Skyfall: Plot Summary

We open with a missing hard drive containing a list of all Britain’s agents. This leads to a motorbike chase through Istanbul followed by a fight on a train. The chase ends with Bond seemingly dead, accidentally shot by Moneypenny (who is a field-agent, not a secretary).

Bond survives and disappears, spending his time having sex and drinking heavily. But MI6’s agents have been decimated and, to make things worse, a bomb explodes at headquarters leaving the service shattered.

Bond returns, recognising his duty. He undergoes tests and M reinstates him to his 00 status, despite (the audience learns) Bond failing. In this sequence, Craig plays a vulnerable Bond, on the edge of losing it. Particularly in the back-from-the-dead sequence, sporting grey stubble, he starts to look old. There are comments about fieldwork being a young man’s game.

Shanghai

MI6 have a lead on the guy Bond fought on the train. He’s due in Shanghai. Bond finds the assassin, kills him and finds a casino chip that leads him to Macau. There, he meets Sévérine, who immediately decides to help him. It’s a magnificent scene, and well-acted by both Craig and Marlohe, but has limited plausibility. Cue gratuitous sex scene as Sévérine delivers Bond to the main villain, Silva. Silva’s lair is an abandoned island off the coast of Macao (in reality Hashima Island, off the coast of Japan).

Bond meets Silva. Bardem, playing Silva, is excellent: giggling, mad and seemingly physically attracted to Bond. The homo-erotic overtones make this scene genuinely edgy. However, this confrontation dissolves into a fairly weak ‘villain challenges Bond’ action sequence where Silva kills Sévérine.
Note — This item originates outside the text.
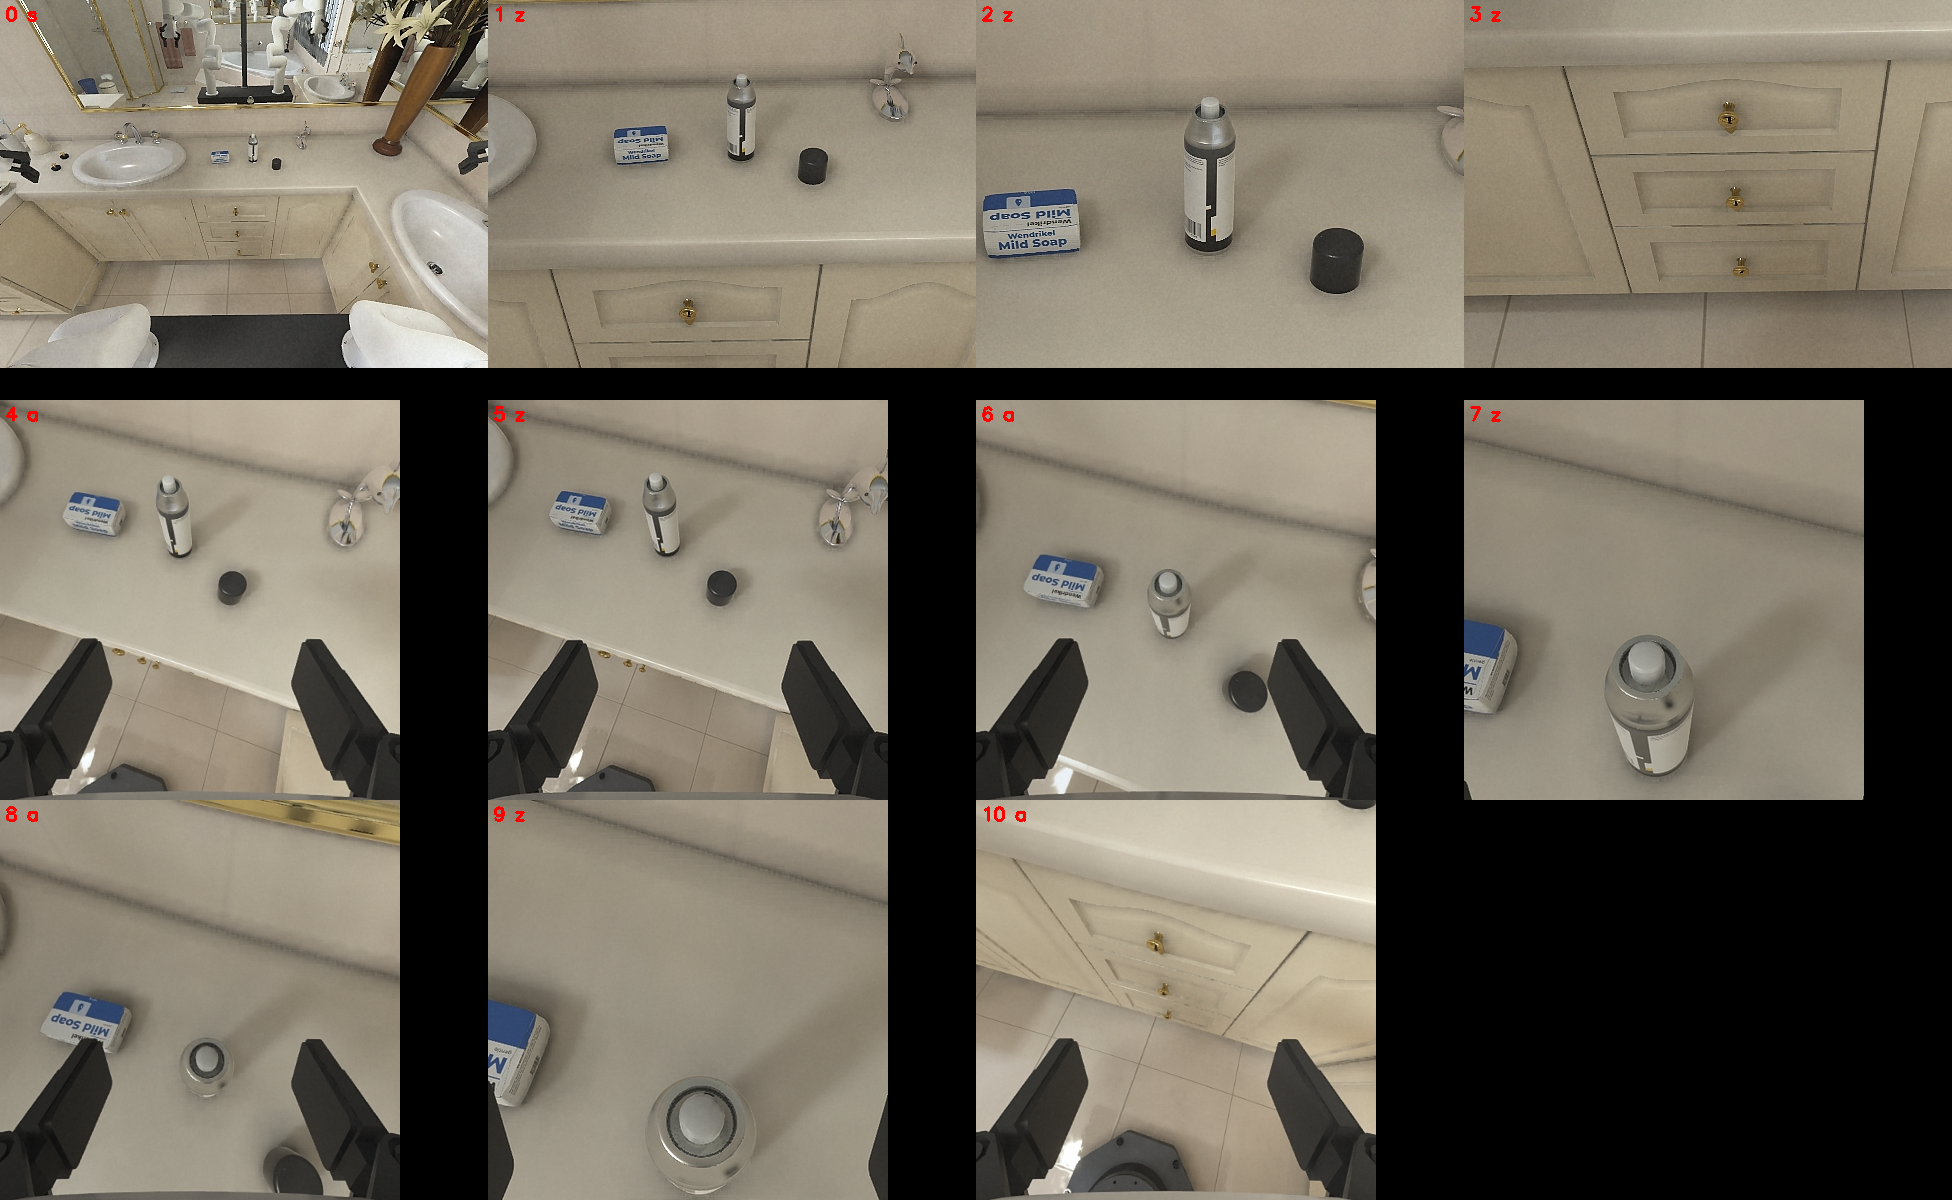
Finally, the cavalry, in the form of three Royal Navy helicopters, arrives.

Back in England

Silva is in custody, although he inevitably escapes and causes chaos, trying to kill M. Gun play and chasing through tube tunnels ensues. M will not be safe anywhere official, as Silva can hack Mi6 at will. Instead, Bond sets a trap by heading for Scotland and his childhood home, Skyfall Lodge.

The bad guys arrive. Can Bond save M, and himself, from the vengeful Silva?

Well [blackout] Bond, M and the gamekeeper, played by Albert Finney, kill the first wave with an array of homemade traps. Unfortunately for them, an even bigger attack arrives in a helicopter. Bond tells M to escape in a secret tunnel that leads to the chapel. He then wires Skyfall Lodge to explode and retreats via the same tunnel. Only Silva and a couple of henchmen survive the explosion.[/blackout]

Last Rat Standing

Silva [blackout]chases M across the moor to the chapel. Bond chases Silva. Bond and a henchmen end up fighting underwater whilst Silva catches up with M. Silva tries to persuade M to take both their lives in a suicide pact, but Bond arrives and kills him. M dies anyway, from an earlier gunshot wound. [/blackout]

The final sequences confirm the obvious for the slow viewer. Naomi Harris is [blackout]Moneypenny[/blackout] (previously we’d only heard her first name, Eve). Ralph Fiennes is [blackout]the new M[/blackout].

(For more on summarising stories, see How to Write a Novel Synopsis)

Skyfall: Analysis

Bond: return to form?

I’ve always felt the rebooted Bond cut the right bits, the quipping, smart-arse, know-it-all Bond, his save-the-day gadgets and obligatory scenes with minor characters like Moneypenny and Q. In Skyfall, quips, gadgets, Moneypenny and Q all make a return, although the new Q, who says exploding pens are not MI6’s style any more, depreciates gadgets. However, a palm-coded gun that only Bond can use saves him when a bad guy tries to kill him with it. There are a couple of dubious quips such as Bond saying he ‘got in some deep water’ after an underwater fight, but most of the dialogue is sharp.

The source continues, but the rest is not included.